Friday, 3 September 2004

moving uncle horace

Along with B's father, yesterday we helped B's Uncle Horace move out of the house that he has lived in all his life and in to sheltered accommodation. This has all happened quite quickly, for reasons too complicated to explain in full, involving landlords, housing associations and the holiday commitments of B's parents.

I don't have any uncles or aunts of my own (unless you count my mother's cousin, Aunt E, who plays the accordian, has a beard and who radiates the good-natured enthusiasm common to all retired reception-class teachers I have ever met), so this part of the whole family dynamic is a bit foreign to me. Uncle Horace is a very nice, normal chap, who's only weak point is a tendency to find 'priceless antiques' in corners of his house on a regular basis. cf the 'original' Lowry paintings in his dining room and his priceless Van Gogh biscuit tin.

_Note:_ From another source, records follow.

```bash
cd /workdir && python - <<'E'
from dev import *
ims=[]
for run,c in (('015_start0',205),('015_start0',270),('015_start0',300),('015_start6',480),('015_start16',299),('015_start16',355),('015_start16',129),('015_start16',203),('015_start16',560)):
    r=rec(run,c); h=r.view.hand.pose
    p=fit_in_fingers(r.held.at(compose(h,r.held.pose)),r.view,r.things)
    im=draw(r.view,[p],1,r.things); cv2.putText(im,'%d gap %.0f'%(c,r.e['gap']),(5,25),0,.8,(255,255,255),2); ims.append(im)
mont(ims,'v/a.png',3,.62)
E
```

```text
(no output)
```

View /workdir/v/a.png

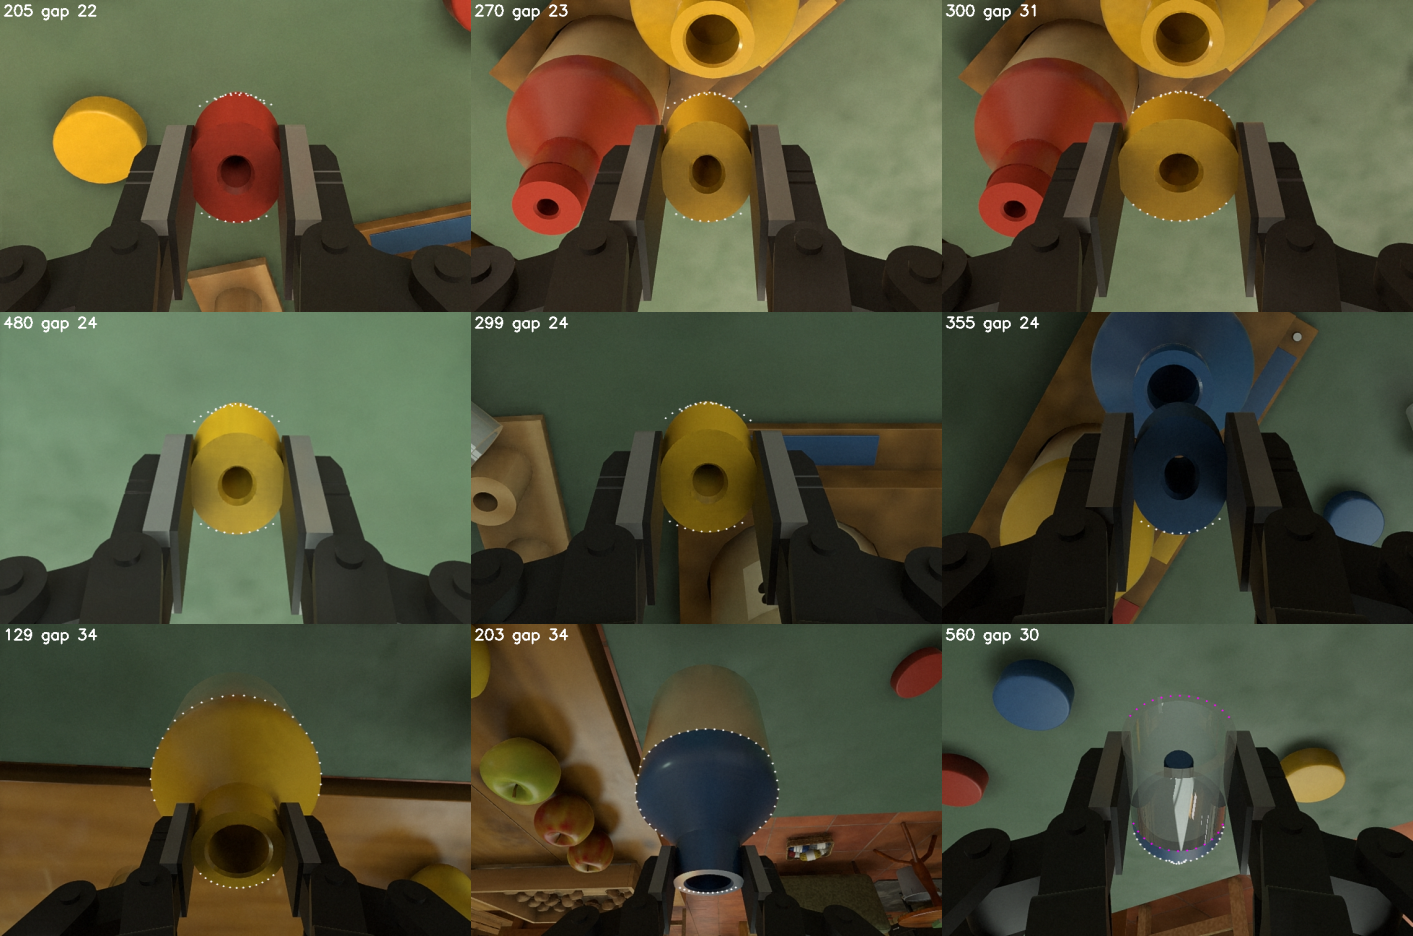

Despite this though, he is a very pragmatic type, who wasn't at all fazed about moving out of the family home. B's mum, however, suddenly had a wobble about it all last week and got very upset - she was born in the house too, although she's not lived there for thirty years. The whole thing was made more complicated by the fact that she was working away from home this week and has had to oversee the operation by remote control.

She hired in a men-and-van team, who were supposed to move all the stuff Horace needed and then tip all the stuff he didn't. They did the first part and not the second. They required paying in cash (no surprises there), but B's mum had told B's dad that they would invoice us. Hence the following conversation:

B's dad: You'll be billing us?

Van-man: No, we're removal men!

B's dad: No, you'll be billing us?

Van-man: (looks round at B and I helplessly) No, no, we're not builders, we're removal men!

By this stage he had already had the conversation with Horace about the priceless van Gogh biscuit tin and the 'original' Constable table mats, so the whites of his eyes were beginning to show. B had to leave the room so he didn't disgrace himself laughing.

Exit B's dad, grumpily, to the cash point.